Who Speaks? Pointers about Attribution in Dialogue
Victoria Grossack


In this month’s column I want to cover an aspect of dialogue: how you, as an author, let your readers know which of your characters is doing the speaking. You may consider this aspect trivial, unimportant, nit-picky, even dull. But understanding it and mastering it will contribute significantly to the smoothness and the readability of your work.

He said: The Most Common Approach
The most frequently used method for signaling the speaker to the reader is some variant of the phrase he said, or he asked, if the piece of dialogue happens to be a question. Here are a few examples:

He said, “I want to go home now.”

He said: “I want to go home now.”

“I want to go home now,” he said.

“I want to go home now,” said he.

The first and the third variants are used most commonly, but I have seen the second and the fourth frequently. Which should you use? Honestly, there is little difference between these alternatives. My recommendation is for you to consider which is clearest and least obtrusive to the reader. For example, if the speeches are long, and there are more than two characters in the conversation, you may prefer the first or second variant so that your reader knows immediately who is speaking. Another factor in your choice is the rhythm of your writing – you don’t want to stick with one form too long in a single passage; it becomes monotonous.

Modifiers for Said
The word “said” does not have to stand alone; as an author, you can often indicate how your characters are speaking. Perhaps they are speaking loudly or quietly; perhaps they are speaking hurriedly or slowly; perhaps they are speaking sweetly or nastily. This can be achieved quite easily by including the adverb next to the word said. Here are a few examples:

“You don’t love him,” Julie said nastily. “You just love his money.”

“No, I’m not going to eat the spinach,” the pimply-faced teenager said firmly.

“I hate you!” the girl said passionately.

These adverbs modify how the speaker makes his or her speech. Now, I have a prejudice against adverbs, because I believe they can encourage lazy writing, in which the author tells instead of shows. Nevertheless, many novels that I like are littered with adverbs used in just this manner, so perhaps my prejudice is unreasonable.

Alternatives to “Said”
Often you can eliminate the said plus the adverb by using a single word that combines both meanings. For example, perhaps instead of said nastily you could write hissed.

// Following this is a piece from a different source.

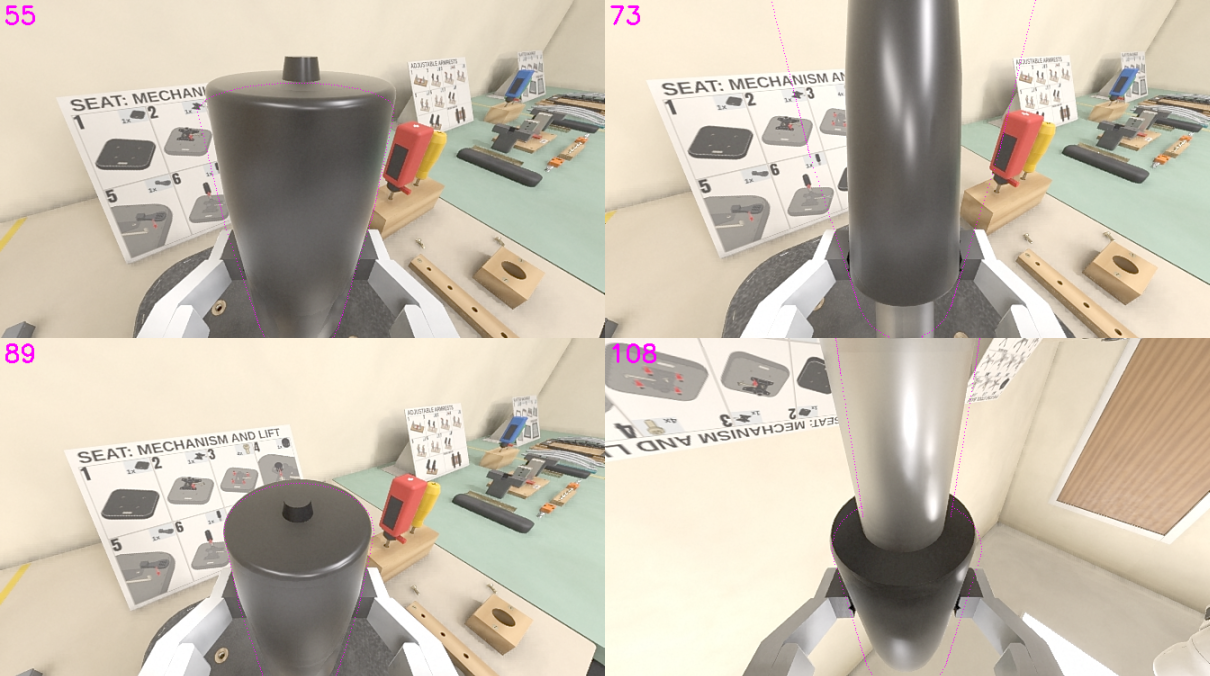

Besides – he said, she said – don’t you get tired of writing the word said over and over and over again? Aren’t there other words that will do? Of course there are! So, here are a few alternatives to enrich your writing experience:

Acknowledge, add, admit, affirm, allege, agree, announce, argue, articulate, ask, assert, aver, avow, bark, beg, bid, bluff, bluster, boast, brag, butt in, carp, challenge, chant, chime in, chirp, chorus, cite, claim, command, comment, communicate, concede, confess, confide, contest, continue, contradict, convey, correct, crab, declare, defend, deliver, demand, deny, disclose, divulge, duel, echo, emphasize, encourage, enquire, enunciate, exaggerate, exclaim, explain, expostulate, express, fence, fib, forward, gab, gripe, groan, grumble, grunt, guess, harangue, hiss, howl, imply, inquire, insist, instruct, interject, interrogate, interrupt, jeer, jest, joke, kid, lambaste, lecture, lie, lip, maintain, make known, mention, moan, mock, mumble, murmur, mutter, nag, object, offer, opine, orate, pant, parry, plead, point out, prattle, profess, predicate, pronounce, protest, purr, query, question, quip, quote, recite, refute, reiterate, rejoin, relate, remark, render, reply, report, respond, retort, reveal, scream, screech, shout, shriek, sing, snap, speak, stammer, state, stutter, suggest, swear, tattle, tell, thunder, urge, utter, verbalize, vocalize, voice, warn, warrant, wheeze, whisper, worry, yell, yowl

Now that I’ve given you some additional options, here are some caveats:

First, this list is by no means complete. There are plenty of other possibilities.

Second, not all of these alternatives have quite the same meaning, so you have to use them according to the situation.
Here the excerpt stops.